La felicidad es básica para alcanzar la creatividad pero se trata de una receta en la que necesitamos más ingredientes. El foco atencional juega un papel fundamental ya que una mayor atención nos permite una mejor captación de ideas. Las investigaciones desarrolladas por el psicólogo Eddie Harmon-Jones durante más de siete años, sugieren que no influye tanto el hecho de que una emoción sea positiva o negativa sino que, el factor clave, es la intensidad con la que el individuo perciba dicha emoción, tal y cómo recogen desde Harvard Business Review.

Intensidad y motivación juegan un papel fundamental en la forma en la que captamos las cosas que nos rodean. Como no podía ser de otra manera, la neurociencia ha arrojado algo de luz sobre el camino que abre las puertas de la creatividad. El estudio dirigido por el doctor Roger Beaty apunta a que las personas con mayores niveles creativos presentan una mayor conexión entre dos áreas del cerebro que, generalmente, no suelen estar muy de acuerdo.

Hablamos del área cerebral que controla el enfoque y el control de la atención con el área responsable de la imaginación y la espontaneidad.
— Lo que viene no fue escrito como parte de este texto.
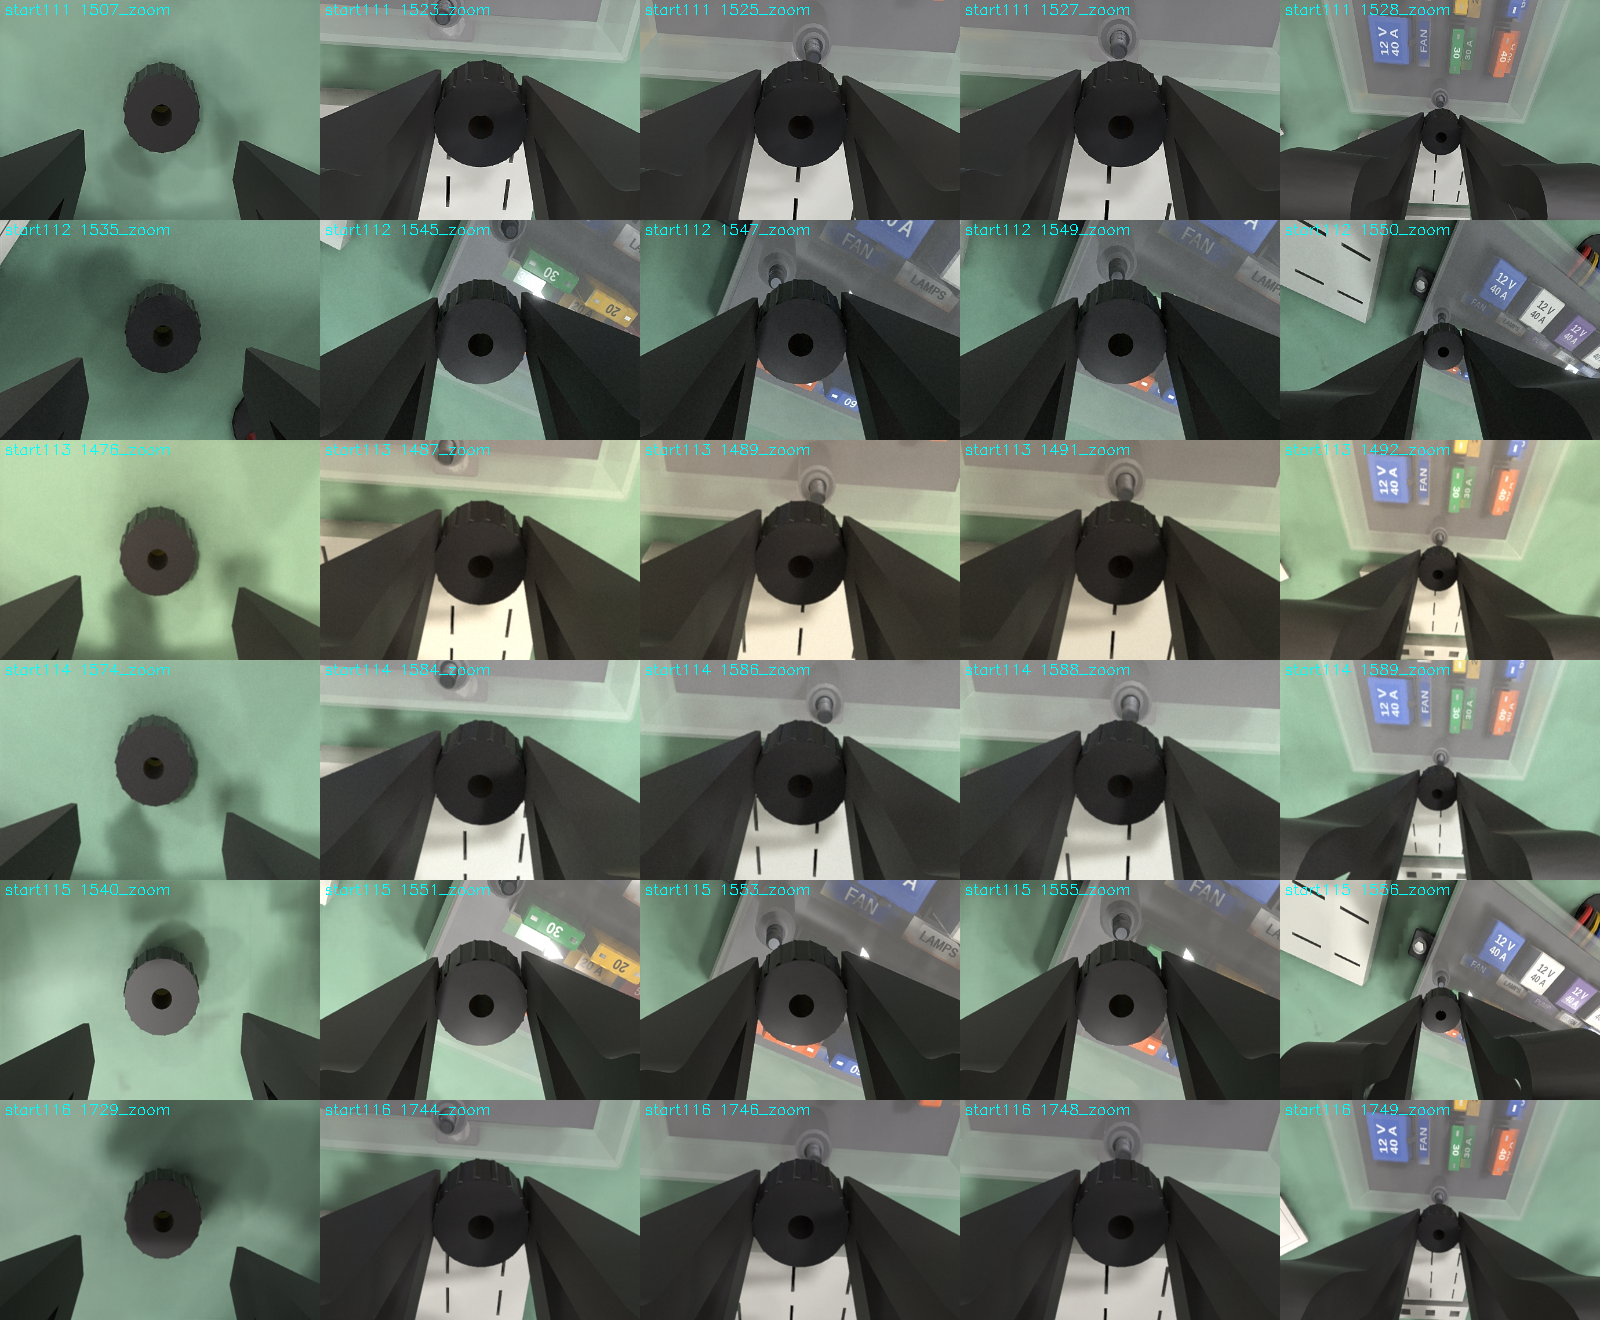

De esta investigación se desprende además que las personas que poseen un mayor “compromiso afectivo”, es decir, gente abierta a profundizar en sus emociones, están más abiertos a la inspiración siendo este un indicador más fiable que el del nivel intelectual.

Por supuesto, el ser humano no se reduce a felicidad o tristeza sino que su abanico emocional es muy amplio formado por distintos grados y estadios. La investigadora de la Universidad de Carnegie Mellon, Christina Fong, ha centrado sus estudios en los efectos de esta ambivalencia emocional. De estos se entiende que cuando los individuos se encuentran en ambientes inusuales en los que se contraponen emociones, la creatividad aumenta gracias a que el cerebro se ve obligado a realizar asociaciones que en situaciones normales nunca realizaría.

¿Qué queremos decir con todo esto? Si realmente quiere fomentar la creatividad entre sus empleados, no debe centrarse únicamente en que estos experimenten sensaciones positivas y de felicidad, disipando cualquier conato de emoción negativa. Hay que ir más allá del blanco o el negro e innovar en nuestra simplista visión de las emociones para alcanzar, por fin, ese grial al que llamamos creatividad.